Infectious Disease

Colchicine fails to reduce mechanical ventilation and 28-day mortality in COVID-19 pneumonia

January 12, 2022

2 minutes read

Source / information

Published by:

Healio rheumatology logo

Disclosure:
This study was funded by the Population Health Research Institute and Fundacion ECLA. Bhatt reports grants from Amarin, AstraZeneca, Forest Laboratories, Bristol Myers Squibb, Eisai, Ethicon, Medtronic, Sanofi Aventis, The Medicines Company, Roche, Pfizer, Ischemix, Cardax, Amgen, Eli Lilly & Co., Chiesi, Ironwood, PhaseBio , Idorsia, Synaptic, Abbott, Regeneron, Novo Nordisk, Fractyl, Cereno Scientific, Afimmune, Ferring Pharmaceuticals, Contego Medical, CellProthera, Lexicon, MyoKardia, Owkin, HLS Therapeutics, Janssen, 89Bio, Garmin, PLxPharma and Novartis; personal fees from Duke Clinical Research Institute, Mayo Clinic, Population Health Research Institute, American College of Cardiology, Belvoir Publications, Slack Publications, WebMD, Elsevier, Society of Cardiovascular Patient Care, HMP Global, Harvard Clinical Research Institute, the Journal of the American College of Cardiology, American Heart Association, Cleveland Clinic, Mount Sinai School of Medicine, TobeSoft, Boehringer Ingelheim, Bayer, Medtelligence/ReachMD, CSL Behring, MJH Life Sciences, Level Ex, K2P, and Canadian Medical and Surgical Knowledge Translation Research Group; Served as a site co-investigator for Abbott, Biotronik, Boston Scientific, CSI, St.
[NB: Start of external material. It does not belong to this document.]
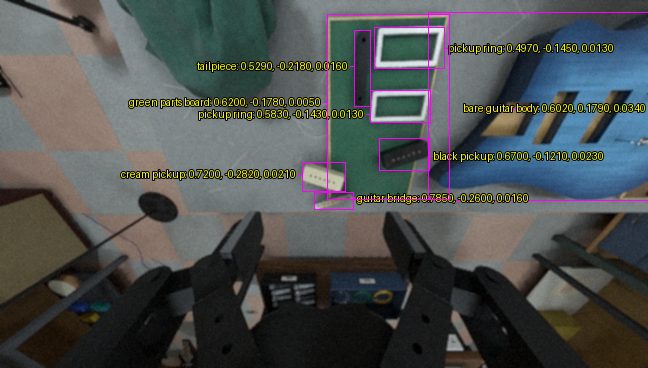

Jude Medical, Philips and Svelte; conducting unfunded research for FlowCo, Merck and Takeda; member of an advisory board for Medscape Cardiology and Regado Biosciences; as Associate Editor for Clinical Cardiology and on the Publications Committee of the VA CART Research and Publications Committee; and a member of the board of directors of the Boston VA Research Institute. The relevant financial information of all other authors can be found in the study.

ADD SUBJECT TO EMAIL ALERTS

Receive an email when new articles are published on

Please enter your email address to receive an email when new articles are published on . “data-action =” subscribe “> subscribe

We could not process your request. Please try again later. If this problem persists, please contact [email protected].

Back to Healio

According to data published in JAMA Network Open, colchicine fails to significantly reduce mechanical ventilation or 28-day mortality in hospitalized patients with COVID-19 pneumonia compared to usual care.

“Colchicine is a relatively safe and inexpensive anti-inflammatory drug in most parts of the world that doctors everywhere are familiar with.” Deepak L. Bhatt, MD, MPH, FACC, FAHA, FSCAI, FESC, of Brigham and Women’s Hospital and Harvard Medical School in Boston, across from Healio. “These properties of colchicine led to this study of patients hospitalized with COVID-19. If it had been positive, it would have been an easy therapy for COVID to implement.”

RH0122Diaz_Graphic_01

According to data from Diaz R, et al. Colchicine may not significantly reduce mechanical ventilation or 28-day mortality in hospitalized patients with COVID-19 pneumonia compared to usual care. JAMA network open. 2021;doi:10.1001/jamanetworkopen.2021.41328.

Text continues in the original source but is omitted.